FQHC

How Fee-for-Service is Changing And How To Be Prepared

Over the course of the last 50 years, healthcare payment models have ebbed and flowed through administration changes, policy shifts, and the evolution of Medicare. However, through it all, the basic premise remained largely the same: Doctors are paid based on the volume of services provided with little to no incentive tied to positive outcomes or quality of care. Although the industry is shifting away from fee-for-service payments in favor of value-based care, volume-dependent models were still used by 73 percent of healthcare organizations as recently as 2016.

In an article for Forbes magazine, Dr. Robert Pearl says “For its many users, healthcare’s fee-for-service reimbursement methodology is like an addiction, similar to gambling, cigarette smoking and pain pill abuse. Doctors and hospitals in the clutches of this flawed payment model have grown dependent on providing more and more healthcare services, regardless of whether the additional care adds value.”

Because, for decades, doctors have been paid based on volume, they have come to rely on the idea that the more they do, the better they are serving their patients. In essence, they have been rewarded for bad habits. Dr. Peal goes on to say “It’s not that providers don’t understand the benefits of getting paid for the value of their care. Rather, the rewards of their habit and the pain of quitting it within the context of American healthcare are simply too great.”

But the reality of the financial and health consequence of the fee-for-service model is reaching a point of no return. The cost to individuals, companies and our country are become oppressive. In 2016, U.S. healthcare costs reached 3.3 trillion, and in 2015 the Kaiser Family Foundation found that there were 1 million adults who declared medical ​bankruptcy— more than those going bankrupt for unpaid credit card debt or mortgage defaults.

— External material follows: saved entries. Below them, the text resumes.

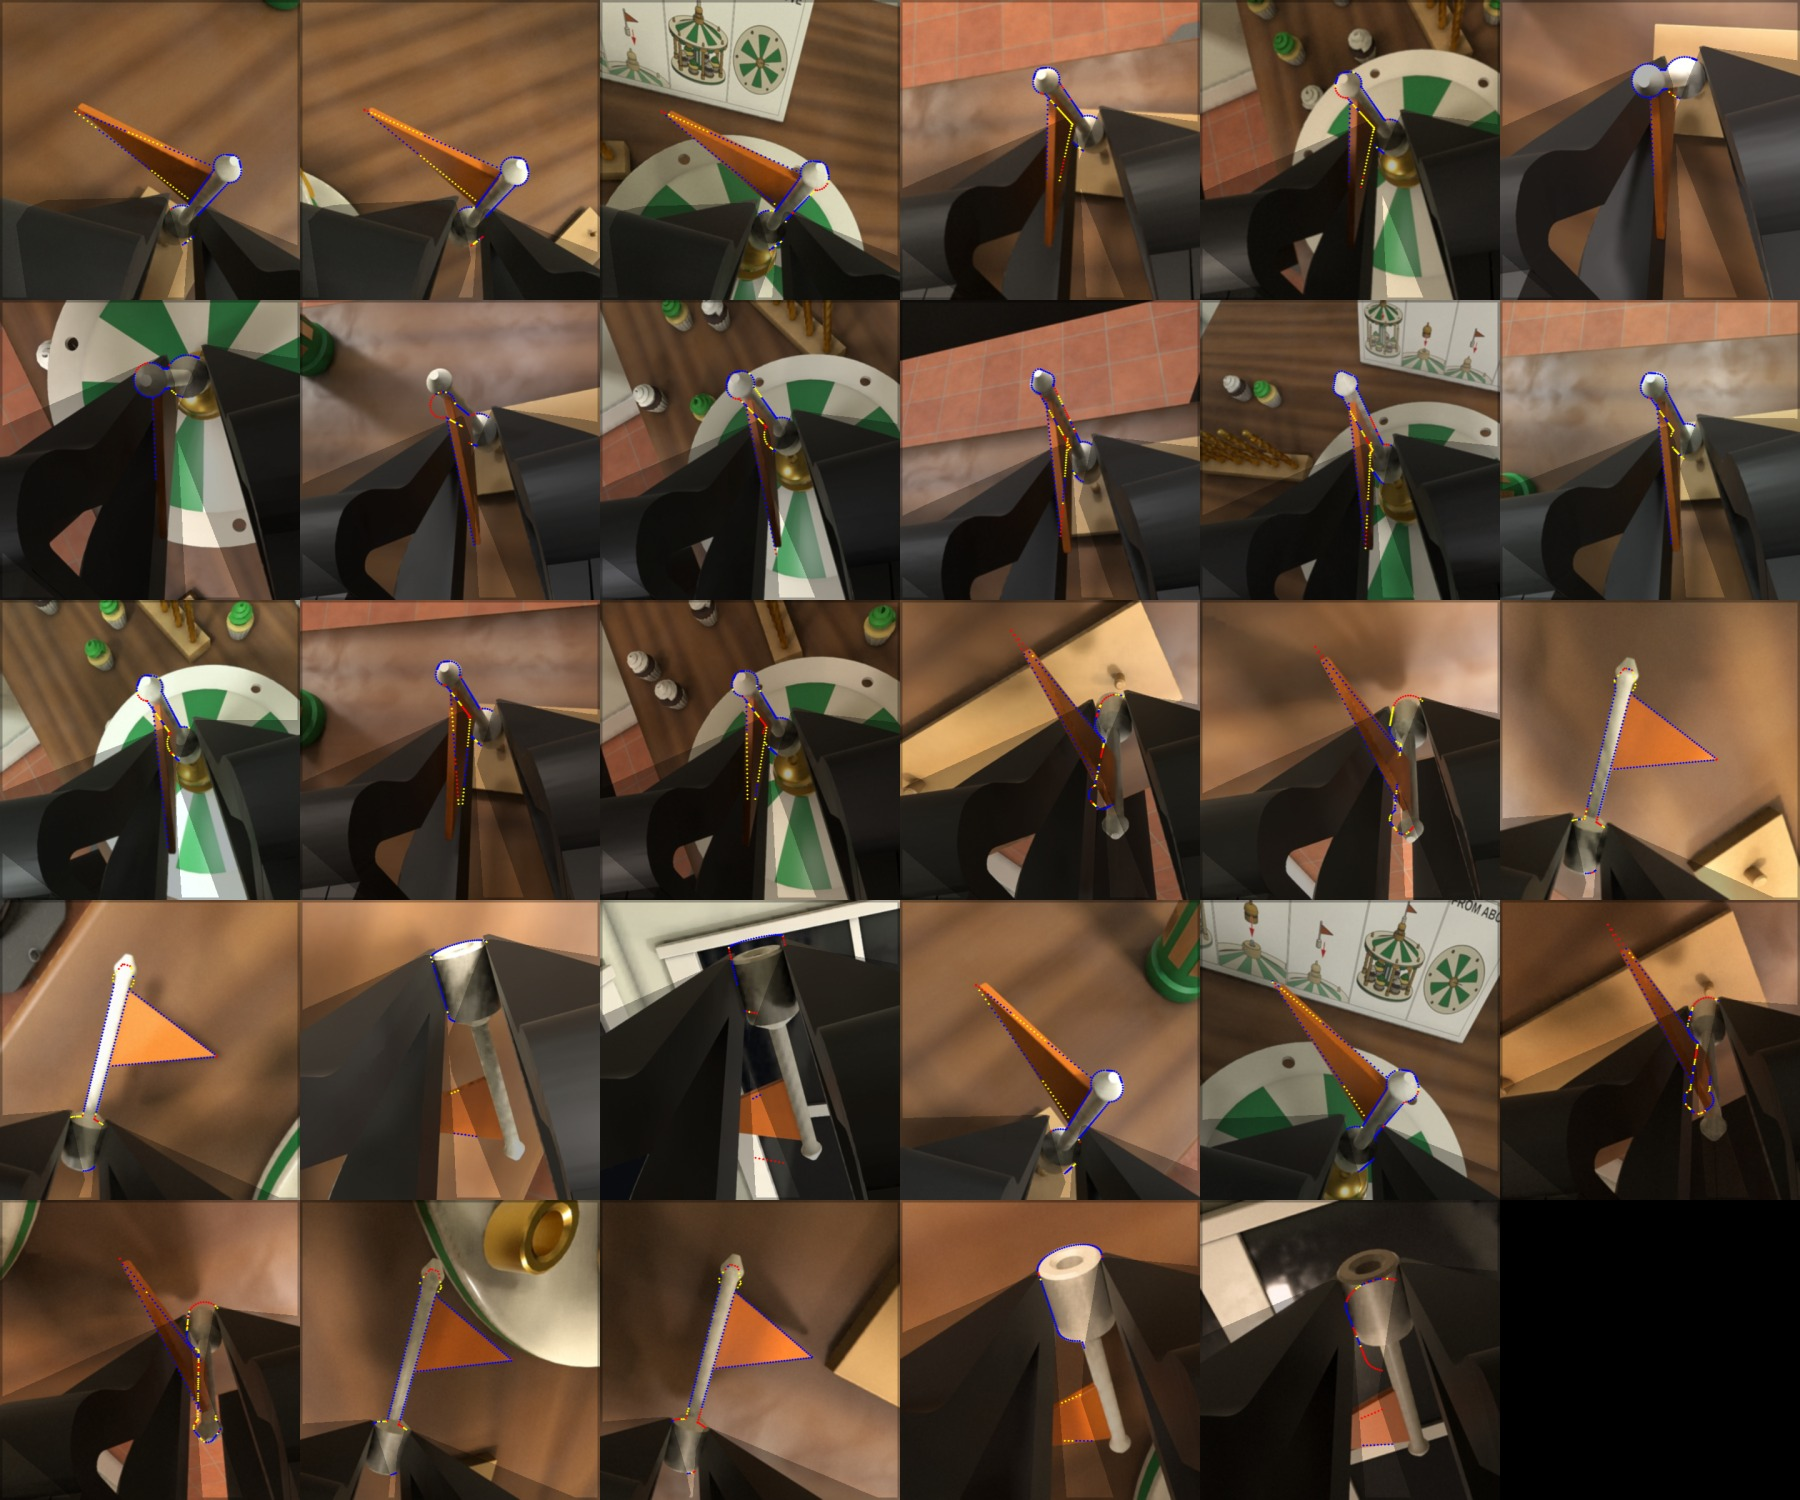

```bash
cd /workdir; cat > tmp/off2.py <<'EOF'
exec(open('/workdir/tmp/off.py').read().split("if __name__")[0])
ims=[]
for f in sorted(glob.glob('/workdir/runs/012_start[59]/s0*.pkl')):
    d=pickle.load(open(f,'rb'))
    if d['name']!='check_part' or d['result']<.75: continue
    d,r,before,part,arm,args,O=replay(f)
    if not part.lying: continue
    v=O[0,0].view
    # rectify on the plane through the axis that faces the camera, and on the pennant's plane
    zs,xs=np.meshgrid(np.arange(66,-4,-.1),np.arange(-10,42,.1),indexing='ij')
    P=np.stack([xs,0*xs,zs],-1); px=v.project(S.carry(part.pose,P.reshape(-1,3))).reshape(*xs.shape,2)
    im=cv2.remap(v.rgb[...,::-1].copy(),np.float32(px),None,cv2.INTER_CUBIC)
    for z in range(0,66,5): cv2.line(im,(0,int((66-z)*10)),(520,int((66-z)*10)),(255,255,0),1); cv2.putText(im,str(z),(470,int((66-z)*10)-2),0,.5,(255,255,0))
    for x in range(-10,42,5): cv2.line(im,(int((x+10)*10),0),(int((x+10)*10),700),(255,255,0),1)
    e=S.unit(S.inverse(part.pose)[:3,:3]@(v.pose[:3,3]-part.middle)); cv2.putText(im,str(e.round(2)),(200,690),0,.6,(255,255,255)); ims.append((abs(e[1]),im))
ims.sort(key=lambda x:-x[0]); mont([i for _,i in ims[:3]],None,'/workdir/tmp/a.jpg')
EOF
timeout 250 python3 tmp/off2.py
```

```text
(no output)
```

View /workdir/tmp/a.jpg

The shift to value-based car has become inevitable, and to be successful in the new landscape, providers should understand how it is change and how to keep ahead of the curve.

Why Fee-for-Service Doesn’t Pay

1.    Improved Audit and Compliance Programs

Despite being the long-established standard for medical payment models, fee-for-service has more recently come under scrutiny by the Centers for Medicare and Medicaid Services (CMS), based on the likelihood of improper payments. Starting in 2015, CMS created the Medicare Fee-For-Service Recovery Audit Program with the goal of recouping overpayments made under a fee-for-service model. The program is routinely updated to include additional topics for review, amassing nearly one hundred topics in the 2018 update.

2.    Documented Inefficiencies

A recent report indicated that Medicare Advantage (MA) programs succeeded in lowering medical costs while producing better outcomes when compared to Medicare-Fee-For-Service, despite having a larger population of at-risk patients. The study, which analyzes both programs based on patient population, average outcomes, and overall cost of care, concludes that volume-based payment models are largely ineffective due to a lack of preventative care measures associated with chronic illnesses, such as diabetes.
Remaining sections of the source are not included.